Celebrating its 88th year, the East Coast org is comprised of more than 50 journalists from publications such as Time and Variety.

In the midst of one of the most stacked fields of contenders in years, Cate Blanchett was among the two wins for “Tár,” earning best actress for her turn as a controversial German composer on the verge of losing her grip on power. This marks her second win from the group after “Blue Jasmine” (2013), for which she won her second acting Oscar (after 2004’s “The Aviator”). Far from a done deal, she is fighting in a race that includes surprise Gotham winner Danielle Deadwyler (“Till”), Gotham honoree Michelle Williams (“The Fabelmans”) and fan-favorite Michelle Yeoh (“Everything Everywhere All at Once”).

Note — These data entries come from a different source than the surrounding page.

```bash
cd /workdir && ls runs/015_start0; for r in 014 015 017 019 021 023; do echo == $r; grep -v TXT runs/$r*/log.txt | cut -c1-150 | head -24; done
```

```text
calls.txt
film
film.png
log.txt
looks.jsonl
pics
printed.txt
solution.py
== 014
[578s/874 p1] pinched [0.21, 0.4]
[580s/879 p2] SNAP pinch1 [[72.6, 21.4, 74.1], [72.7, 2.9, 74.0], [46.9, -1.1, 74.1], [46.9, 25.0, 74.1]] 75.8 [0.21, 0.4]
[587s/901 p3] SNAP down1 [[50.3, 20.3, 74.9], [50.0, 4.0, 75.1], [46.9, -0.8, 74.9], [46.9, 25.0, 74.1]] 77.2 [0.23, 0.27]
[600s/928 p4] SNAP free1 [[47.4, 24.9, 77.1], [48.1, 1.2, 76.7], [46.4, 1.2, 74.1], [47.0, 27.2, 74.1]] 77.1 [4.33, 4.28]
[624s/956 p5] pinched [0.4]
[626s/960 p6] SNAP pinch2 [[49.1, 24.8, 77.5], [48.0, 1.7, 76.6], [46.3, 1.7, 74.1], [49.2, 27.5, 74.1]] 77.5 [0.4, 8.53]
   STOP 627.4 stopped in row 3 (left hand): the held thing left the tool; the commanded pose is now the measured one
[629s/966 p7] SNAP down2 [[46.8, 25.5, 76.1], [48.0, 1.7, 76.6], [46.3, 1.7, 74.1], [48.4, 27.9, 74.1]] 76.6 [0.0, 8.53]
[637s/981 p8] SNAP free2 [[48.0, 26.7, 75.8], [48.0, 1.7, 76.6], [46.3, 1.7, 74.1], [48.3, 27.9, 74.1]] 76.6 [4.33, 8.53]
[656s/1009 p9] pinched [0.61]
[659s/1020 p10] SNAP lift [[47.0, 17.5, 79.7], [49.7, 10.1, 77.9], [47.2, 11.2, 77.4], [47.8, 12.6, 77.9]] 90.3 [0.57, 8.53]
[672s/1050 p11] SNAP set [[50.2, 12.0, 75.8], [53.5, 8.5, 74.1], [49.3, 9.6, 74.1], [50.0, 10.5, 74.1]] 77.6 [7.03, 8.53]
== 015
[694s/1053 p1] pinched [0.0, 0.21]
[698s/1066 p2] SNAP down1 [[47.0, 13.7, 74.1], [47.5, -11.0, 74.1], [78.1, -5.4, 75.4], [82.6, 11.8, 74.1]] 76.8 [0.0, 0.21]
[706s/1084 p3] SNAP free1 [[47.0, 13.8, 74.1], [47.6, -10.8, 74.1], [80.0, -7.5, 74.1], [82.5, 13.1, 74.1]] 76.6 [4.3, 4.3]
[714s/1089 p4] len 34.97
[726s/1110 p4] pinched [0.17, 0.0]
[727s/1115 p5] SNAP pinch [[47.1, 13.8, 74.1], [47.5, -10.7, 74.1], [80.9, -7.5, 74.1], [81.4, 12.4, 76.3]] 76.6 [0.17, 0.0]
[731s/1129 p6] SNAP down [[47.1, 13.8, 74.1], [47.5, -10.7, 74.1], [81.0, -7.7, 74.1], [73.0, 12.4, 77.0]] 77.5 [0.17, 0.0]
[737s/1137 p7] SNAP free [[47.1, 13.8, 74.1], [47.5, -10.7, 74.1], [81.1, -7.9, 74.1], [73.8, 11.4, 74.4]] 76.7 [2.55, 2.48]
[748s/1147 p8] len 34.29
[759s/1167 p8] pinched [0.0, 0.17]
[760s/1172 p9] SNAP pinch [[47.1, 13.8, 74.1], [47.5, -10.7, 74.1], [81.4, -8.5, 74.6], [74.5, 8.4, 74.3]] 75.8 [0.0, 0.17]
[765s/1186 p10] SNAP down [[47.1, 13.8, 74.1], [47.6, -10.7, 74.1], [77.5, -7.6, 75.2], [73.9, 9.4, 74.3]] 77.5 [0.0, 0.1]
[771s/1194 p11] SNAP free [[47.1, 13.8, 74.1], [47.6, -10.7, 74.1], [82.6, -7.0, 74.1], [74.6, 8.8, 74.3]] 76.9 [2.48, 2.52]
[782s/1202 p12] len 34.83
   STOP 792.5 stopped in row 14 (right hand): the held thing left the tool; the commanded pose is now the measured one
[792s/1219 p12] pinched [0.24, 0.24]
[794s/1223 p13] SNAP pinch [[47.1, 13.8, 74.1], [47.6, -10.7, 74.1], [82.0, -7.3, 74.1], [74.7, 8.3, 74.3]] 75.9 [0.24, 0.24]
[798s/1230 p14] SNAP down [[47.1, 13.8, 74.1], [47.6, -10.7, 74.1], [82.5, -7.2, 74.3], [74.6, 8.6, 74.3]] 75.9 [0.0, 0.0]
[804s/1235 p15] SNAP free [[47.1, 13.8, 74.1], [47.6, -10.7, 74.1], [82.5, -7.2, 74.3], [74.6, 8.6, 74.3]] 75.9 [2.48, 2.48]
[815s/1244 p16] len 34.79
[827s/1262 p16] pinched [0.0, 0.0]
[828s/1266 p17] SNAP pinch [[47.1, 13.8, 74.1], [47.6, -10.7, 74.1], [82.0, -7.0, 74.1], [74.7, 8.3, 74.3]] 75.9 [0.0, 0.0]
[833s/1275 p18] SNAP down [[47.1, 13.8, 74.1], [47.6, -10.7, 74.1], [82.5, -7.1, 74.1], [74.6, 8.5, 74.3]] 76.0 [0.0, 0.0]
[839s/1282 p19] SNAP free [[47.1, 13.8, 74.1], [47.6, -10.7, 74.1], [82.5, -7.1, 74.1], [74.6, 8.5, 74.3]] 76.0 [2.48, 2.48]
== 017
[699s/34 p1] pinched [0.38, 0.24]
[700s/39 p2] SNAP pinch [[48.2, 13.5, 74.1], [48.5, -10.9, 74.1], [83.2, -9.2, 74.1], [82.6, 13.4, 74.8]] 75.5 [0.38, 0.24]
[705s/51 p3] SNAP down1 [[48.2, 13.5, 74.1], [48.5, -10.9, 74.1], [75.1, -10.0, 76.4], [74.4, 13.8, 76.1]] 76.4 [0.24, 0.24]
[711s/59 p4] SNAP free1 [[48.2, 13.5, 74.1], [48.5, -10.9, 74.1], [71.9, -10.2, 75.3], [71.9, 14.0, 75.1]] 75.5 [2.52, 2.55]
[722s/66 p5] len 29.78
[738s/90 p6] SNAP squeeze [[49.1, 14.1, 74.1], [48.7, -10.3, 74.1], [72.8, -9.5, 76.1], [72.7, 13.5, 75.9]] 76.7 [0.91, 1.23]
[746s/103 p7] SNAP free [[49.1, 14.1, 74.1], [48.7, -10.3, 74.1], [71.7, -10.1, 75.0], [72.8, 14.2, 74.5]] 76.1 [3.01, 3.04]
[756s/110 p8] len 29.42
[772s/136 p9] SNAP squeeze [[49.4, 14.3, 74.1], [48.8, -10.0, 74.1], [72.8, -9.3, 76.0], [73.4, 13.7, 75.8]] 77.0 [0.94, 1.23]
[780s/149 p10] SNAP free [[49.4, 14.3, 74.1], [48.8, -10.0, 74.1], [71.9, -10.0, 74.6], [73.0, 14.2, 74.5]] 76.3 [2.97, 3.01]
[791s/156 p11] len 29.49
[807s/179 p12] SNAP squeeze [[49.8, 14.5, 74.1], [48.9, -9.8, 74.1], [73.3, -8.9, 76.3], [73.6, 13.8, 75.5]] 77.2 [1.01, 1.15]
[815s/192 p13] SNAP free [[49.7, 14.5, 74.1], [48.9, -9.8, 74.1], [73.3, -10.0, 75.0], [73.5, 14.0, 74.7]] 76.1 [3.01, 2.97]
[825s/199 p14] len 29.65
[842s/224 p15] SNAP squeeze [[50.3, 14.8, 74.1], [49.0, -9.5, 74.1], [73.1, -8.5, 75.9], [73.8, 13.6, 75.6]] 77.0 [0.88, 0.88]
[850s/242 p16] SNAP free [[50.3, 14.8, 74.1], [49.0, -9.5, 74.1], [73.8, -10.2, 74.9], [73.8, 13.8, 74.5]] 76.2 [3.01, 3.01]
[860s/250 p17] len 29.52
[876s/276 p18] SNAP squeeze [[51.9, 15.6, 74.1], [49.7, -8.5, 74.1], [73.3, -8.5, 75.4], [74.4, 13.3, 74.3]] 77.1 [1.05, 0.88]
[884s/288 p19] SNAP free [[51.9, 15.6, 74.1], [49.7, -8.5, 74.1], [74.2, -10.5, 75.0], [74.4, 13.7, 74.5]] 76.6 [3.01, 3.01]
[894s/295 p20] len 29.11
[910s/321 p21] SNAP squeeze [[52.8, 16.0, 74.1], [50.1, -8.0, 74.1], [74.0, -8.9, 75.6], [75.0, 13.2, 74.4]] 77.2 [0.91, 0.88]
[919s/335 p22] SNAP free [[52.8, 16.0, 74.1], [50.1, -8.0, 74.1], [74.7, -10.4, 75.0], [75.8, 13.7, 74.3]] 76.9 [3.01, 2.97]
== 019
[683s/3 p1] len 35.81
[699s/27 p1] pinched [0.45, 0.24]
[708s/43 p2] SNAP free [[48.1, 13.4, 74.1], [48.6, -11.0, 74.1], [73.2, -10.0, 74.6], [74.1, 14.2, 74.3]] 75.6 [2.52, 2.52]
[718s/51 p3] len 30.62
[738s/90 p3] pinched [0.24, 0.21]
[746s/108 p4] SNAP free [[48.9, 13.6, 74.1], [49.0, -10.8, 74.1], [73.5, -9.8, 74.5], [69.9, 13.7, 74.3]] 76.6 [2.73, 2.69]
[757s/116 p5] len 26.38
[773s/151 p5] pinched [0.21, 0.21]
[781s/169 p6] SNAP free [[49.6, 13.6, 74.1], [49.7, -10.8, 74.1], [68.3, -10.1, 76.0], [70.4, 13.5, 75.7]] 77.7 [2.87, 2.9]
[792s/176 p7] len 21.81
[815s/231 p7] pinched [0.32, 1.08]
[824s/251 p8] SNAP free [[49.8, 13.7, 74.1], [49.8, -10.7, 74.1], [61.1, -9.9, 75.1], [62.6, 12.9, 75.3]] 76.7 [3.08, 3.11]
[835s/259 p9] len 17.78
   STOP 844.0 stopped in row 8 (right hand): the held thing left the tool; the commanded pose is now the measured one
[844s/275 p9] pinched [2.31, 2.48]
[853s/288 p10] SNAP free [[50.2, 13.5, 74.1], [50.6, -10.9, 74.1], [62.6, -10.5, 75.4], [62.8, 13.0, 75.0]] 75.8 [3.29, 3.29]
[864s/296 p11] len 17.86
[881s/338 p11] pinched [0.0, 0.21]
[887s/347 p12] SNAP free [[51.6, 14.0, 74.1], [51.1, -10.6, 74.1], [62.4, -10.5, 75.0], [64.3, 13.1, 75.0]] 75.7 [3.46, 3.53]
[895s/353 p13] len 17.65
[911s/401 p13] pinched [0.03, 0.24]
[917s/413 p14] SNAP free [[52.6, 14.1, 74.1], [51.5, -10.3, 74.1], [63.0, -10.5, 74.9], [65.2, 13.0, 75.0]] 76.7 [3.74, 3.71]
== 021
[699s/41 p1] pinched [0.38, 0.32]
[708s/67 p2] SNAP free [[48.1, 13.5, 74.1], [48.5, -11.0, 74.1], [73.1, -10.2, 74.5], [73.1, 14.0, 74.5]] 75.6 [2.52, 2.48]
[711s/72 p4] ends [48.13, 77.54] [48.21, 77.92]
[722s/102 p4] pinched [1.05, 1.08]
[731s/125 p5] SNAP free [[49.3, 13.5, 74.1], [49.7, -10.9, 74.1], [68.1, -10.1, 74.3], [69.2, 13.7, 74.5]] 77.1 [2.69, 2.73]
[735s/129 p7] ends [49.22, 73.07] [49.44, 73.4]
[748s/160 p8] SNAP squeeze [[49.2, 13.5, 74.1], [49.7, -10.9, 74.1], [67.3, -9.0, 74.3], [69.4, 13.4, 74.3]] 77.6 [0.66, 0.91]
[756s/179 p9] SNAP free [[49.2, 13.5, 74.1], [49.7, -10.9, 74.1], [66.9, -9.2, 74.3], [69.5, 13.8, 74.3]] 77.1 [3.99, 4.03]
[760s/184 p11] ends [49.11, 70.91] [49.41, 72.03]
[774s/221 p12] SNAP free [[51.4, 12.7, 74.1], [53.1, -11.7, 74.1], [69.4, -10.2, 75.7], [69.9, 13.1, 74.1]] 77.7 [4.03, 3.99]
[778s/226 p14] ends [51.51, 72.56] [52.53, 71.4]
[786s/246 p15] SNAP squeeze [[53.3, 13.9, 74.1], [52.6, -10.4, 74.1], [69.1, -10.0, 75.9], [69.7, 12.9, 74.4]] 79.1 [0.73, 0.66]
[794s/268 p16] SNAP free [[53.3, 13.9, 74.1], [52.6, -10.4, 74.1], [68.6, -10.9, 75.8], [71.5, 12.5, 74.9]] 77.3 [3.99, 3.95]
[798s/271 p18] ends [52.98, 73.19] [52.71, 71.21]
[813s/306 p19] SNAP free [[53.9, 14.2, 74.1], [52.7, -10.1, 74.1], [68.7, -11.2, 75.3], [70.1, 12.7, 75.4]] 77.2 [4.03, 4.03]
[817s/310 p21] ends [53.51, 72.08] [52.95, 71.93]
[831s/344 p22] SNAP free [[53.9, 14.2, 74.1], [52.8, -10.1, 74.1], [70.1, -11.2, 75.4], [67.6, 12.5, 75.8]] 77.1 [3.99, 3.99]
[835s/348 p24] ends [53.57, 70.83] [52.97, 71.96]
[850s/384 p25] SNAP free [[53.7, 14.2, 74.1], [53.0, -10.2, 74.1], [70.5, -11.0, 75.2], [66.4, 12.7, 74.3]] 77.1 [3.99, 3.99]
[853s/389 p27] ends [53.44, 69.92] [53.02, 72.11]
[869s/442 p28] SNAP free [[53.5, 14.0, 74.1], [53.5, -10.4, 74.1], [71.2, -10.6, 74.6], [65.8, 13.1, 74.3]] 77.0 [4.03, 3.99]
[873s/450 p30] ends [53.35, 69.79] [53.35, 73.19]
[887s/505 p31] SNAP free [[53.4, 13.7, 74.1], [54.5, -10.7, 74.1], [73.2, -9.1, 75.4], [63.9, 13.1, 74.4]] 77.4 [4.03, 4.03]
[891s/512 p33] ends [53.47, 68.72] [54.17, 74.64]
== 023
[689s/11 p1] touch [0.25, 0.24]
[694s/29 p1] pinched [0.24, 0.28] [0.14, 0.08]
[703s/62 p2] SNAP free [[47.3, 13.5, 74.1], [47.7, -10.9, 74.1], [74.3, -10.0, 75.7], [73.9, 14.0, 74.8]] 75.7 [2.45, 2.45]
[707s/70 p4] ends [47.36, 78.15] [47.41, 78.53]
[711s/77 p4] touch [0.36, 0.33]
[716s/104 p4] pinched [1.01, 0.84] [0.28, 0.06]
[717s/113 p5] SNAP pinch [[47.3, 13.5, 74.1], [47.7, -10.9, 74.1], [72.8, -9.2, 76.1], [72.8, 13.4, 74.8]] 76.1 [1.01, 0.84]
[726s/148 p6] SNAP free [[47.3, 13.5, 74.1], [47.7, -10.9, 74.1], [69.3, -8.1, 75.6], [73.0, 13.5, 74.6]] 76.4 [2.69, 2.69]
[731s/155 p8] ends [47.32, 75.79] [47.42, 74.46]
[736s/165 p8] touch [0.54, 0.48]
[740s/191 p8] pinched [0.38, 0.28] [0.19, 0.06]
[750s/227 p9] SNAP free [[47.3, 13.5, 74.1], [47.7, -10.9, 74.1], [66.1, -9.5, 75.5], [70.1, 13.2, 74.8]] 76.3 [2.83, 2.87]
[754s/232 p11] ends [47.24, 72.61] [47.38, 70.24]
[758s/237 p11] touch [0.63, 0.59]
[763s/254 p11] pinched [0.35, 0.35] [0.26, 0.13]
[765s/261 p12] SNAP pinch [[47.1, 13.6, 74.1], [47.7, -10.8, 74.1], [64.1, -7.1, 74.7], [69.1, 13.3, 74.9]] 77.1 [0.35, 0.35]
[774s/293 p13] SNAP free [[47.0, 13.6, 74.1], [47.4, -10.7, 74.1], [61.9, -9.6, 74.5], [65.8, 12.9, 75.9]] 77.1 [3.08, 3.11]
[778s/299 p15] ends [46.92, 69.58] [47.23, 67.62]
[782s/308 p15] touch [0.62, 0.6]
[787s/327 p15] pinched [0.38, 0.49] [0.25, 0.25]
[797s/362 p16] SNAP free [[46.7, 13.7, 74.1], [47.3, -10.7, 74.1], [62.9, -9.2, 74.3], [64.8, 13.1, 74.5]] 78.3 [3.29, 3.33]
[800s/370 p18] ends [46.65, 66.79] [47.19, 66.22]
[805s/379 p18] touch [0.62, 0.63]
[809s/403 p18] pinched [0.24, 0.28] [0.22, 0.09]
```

One of the jaw-droppers from the group was S.S. Rajamouli winning best director for the Tollywood epic, adventure film “RRR.” Although the movie wasn’t selected to represent India in the international feature category, Variance Films has mounted a substantial campaign to have the film recognized in the general categories including best picture. It looks like it could be paying off.

Colin Farrell in “The Banshees of Inisherin” (Searchlight Pictures) and “After Yang” (A24)

Colin Farrell won best actor for his work in two of the four films he starred in 2022 – “The Banshees of Inisherin” by Martin McDonagh and “After Yang” from Kogonada. The 46-year-old Irish star is the fifth leading actor to win the prize for multiple performances after Brad Pitt for “Moneyball” and “The Tree of Life” (2011), Robert DeNiro for “Awakenings” and “Goodfellas” (1990), Jack Nicholson for “Chinatown” and “The Last Detail” (1974) and William Powell for “Life With Father” and “The Senator Was Indiscreet” (1947). All men went on to receive a nomination for one of their films during their respective years.

Much of the season has surrounded Brendan Fraser’s work in Darren Aronofsky’s “The Whale.” However, Farrell’s turn as the lovable drinking buddy Pádraic in McDonagh’s dramedy has captivated audiences since debuting at Venice, where Farrell won the Volpi Cup for best actor over Fraser, whose film also debuted there.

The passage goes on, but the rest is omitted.